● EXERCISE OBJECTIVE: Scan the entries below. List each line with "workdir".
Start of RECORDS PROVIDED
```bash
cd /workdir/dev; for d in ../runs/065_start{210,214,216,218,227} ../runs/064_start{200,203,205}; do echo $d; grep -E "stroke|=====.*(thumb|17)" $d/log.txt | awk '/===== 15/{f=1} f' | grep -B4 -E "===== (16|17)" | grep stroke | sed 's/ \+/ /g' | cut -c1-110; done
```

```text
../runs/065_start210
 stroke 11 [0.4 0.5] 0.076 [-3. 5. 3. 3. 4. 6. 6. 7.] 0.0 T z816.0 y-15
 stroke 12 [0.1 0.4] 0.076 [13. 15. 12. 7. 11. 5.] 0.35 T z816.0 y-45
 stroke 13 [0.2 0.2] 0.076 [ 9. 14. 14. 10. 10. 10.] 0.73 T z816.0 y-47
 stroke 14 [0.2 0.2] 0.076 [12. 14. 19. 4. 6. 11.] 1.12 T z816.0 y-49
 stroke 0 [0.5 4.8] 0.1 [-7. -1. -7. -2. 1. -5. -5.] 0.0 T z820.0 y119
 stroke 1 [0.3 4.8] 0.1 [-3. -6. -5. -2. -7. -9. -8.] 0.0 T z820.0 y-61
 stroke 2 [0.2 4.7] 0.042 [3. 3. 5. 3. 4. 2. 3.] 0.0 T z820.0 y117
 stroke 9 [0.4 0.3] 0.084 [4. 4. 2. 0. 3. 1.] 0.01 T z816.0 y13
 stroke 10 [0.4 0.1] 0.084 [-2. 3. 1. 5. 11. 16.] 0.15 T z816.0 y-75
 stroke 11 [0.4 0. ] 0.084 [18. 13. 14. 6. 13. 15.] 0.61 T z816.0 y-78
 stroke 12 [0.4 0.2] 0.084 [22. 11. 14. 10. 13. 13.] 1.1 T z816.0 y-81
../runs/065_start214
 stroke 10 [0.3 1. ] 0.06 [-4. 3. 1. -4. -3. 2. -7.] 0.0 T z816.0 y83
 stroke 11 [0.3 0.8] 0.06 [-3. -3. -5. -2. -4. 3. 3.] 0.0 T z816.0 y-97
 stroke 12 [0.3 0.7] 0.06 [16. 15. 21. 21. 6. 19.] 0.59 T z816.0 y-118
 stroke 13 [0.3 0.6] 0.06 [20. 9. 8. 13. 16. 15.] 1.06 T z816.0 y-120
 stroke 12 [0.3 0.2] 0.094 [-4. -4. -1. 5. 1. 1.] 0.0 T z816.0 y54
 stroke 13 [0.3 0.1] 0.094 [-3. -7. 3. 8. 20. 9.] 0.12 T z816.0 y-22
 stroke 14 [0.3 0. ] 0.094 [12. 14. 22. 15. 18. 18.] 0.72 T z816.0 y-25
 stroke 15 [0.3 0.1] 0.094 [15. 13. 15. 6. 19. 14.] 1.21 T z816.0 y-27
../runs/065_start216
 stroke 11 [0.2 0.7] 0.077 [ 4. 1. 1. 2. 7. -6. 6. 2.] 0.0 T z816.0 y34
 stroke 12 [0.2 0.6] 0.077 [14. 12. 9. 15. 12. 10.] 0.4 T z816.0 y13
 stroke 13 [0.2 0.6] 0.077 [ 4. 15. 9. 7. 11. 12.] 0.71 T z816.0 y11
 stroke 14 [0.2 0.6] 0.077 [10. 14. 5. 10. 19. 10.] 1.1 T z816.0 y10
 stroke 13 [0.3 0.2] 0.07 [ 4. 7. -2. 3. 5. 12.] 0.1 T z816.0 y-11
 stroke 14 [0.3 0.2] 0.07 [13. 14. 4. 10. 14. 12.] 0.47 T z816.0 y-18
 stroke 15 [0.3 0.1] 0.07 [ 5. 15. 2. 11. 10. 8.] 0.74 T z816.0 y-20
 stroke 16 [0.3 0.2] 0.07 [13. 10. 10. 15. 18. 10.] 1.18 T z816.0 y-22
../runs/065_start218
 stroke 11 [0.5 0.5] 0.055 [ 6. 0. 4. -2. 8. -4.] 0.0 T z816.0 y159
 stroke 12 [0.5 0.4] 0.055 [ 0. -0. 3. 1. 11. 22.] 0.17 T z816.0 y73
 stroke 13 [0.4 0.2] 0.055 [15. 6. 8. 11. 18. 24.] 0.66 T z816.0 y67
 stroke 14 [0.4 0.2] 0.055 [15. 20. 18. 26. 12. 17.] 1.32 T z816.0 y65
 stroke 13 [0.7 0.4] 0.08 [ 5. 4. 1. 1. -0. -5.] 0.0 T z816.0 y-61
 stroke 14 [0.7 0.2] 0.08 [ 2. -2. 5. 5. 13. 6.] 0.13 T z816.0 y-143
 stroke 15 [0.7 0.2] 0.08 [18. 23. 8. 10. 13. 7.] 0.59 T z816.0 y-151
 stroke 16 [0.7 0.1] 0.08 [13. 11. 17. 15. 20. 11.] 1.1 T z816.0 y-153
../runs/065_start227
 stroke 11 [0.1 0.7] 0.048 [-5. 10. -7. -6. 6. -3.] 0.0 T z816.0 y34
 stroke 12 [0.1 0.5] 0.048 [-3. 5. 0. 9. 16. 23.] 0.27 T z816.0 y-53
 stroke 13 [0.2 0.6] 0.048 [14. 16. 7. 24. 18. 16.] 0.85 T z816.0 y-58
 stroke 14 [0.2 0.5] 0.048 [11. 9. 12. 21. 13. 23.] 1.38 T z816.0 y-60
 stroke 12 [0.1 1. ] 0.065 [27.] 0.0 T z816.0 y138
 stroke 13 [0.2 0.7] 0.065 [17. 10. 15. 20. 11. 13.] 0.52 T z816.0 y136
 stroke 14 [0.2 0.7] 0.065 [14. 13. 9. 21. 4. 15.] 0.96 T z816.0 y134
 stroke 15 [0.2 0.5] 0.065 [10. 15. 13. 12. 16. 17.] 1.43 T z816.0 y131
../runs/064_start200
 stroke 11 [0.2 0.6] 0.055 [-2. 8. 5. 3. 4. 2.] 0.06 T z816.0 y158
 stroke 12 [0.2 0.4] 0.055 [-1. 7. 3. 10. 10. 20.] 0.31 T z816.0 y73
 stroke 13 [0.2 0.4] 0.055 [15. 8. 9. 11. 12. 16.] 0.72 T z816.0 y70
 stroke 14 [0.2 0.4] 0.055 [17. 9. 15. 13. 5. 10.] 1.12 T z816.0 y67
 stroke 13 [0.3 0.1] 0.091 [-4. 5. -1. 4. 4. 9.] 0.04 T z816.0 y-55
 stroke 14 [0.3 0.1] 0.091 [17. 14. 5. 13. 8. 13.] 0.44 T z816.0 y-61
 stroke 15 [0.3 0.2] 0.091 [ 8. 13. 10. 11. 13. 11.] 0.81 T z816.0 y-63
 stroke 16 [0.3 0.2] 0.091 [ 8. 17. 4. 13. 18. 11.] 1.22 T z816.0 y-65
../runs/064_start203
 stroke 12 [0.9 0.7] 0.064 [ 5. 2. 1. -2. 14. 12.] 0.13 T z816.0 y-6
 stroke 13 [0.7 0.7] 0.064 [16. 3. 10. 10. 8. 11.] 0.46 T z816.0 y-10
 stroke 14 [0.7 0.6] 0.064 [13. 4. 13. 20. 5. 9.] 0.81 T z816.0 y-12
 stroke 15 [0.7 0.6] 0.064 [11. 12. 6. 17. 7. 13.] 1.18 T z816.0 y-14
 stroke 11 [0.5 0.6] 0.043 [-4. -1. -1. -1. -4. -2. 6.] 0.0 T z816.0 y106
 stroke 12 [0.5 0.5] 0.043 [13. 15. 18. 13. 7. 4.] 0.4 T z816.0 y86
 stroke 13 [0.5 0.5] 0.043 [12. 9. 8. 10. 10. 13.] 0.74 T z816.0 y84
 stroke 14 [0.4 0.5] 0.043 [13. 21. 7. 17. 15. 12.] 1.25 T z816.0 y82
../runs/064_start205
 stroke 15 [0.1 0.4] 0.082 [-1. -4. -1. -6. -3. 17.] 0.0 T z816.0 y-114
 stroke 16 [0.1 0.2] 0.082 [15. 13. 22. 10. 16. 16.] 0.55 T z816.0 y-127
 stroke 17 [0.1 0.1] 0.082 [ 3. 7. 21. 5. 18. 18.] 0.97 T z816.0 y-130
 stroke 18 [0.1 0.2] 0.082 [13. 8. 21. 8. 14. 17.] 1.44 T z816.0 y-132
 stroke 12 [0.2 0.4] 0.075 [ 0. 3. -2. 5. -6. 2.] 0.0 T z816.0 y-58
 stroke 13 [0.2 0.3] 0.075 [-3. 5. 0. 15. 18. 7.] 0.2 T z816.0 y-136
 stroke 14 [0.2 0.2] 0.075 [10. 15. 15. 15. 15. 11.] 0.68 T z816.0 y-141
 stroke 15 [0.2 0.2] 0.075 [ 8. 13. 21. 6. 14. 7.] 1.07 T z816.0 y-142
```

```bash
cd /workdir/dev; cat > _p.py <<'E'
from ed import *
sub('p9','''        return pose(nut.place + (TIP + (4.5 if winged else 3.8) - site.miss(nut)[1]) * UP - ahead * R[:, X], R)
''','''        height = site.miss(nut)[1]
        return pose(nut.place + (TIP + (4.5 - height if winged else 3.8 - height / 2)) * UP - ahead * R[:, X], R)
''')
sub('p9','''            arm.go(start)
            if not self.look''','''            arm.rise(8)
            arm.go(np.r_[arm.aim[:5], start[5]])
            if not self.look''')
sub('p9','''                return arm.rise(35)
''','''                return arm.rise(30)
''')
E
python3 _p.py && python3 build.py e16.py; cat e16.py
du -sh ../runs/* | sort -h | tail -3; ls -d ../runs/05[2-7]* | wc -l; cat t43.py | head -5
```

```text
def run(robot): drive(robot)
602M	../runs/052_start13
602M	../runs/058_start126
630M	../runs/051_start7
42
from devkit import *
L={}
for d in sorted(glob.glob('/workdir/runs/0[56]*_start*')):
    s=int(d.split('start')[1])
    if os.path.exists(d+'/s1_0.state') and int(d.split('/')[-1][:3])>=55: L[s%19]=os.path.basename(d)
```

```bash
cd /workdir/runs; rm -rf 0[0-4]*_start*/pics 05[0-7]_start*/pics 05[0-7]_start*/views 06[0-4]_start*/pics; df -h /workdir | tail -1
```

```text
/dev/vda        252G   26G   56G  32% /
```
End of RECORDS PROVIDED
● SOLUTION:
cd /workdir/dev; for d in ../runs/065_start{210,214,216,218,227} ../runs/064_start{200,203,205}; do echo $d; grep -E "stroke|=====.*(thumb|17)" $d/log.txt | awk '/===== 15/{f=1} f' | grep -B4 -E "===== (16|17)" | grep stroke | sed 's/ \+/ /g' | cut -c1-110; done
cd /workdir/dev; cat > _p.py <<'E'
for d in sorted(glob.glob('/workdir/runs/0[56]*_start*')):
cd /workdir/runs; rm -rf 0[0-4]*_start*/pics 05[0-7]_start*/pics 05[0-7]_start*/views 06[0-4]_start*/pics; df -h /workdir | tail -1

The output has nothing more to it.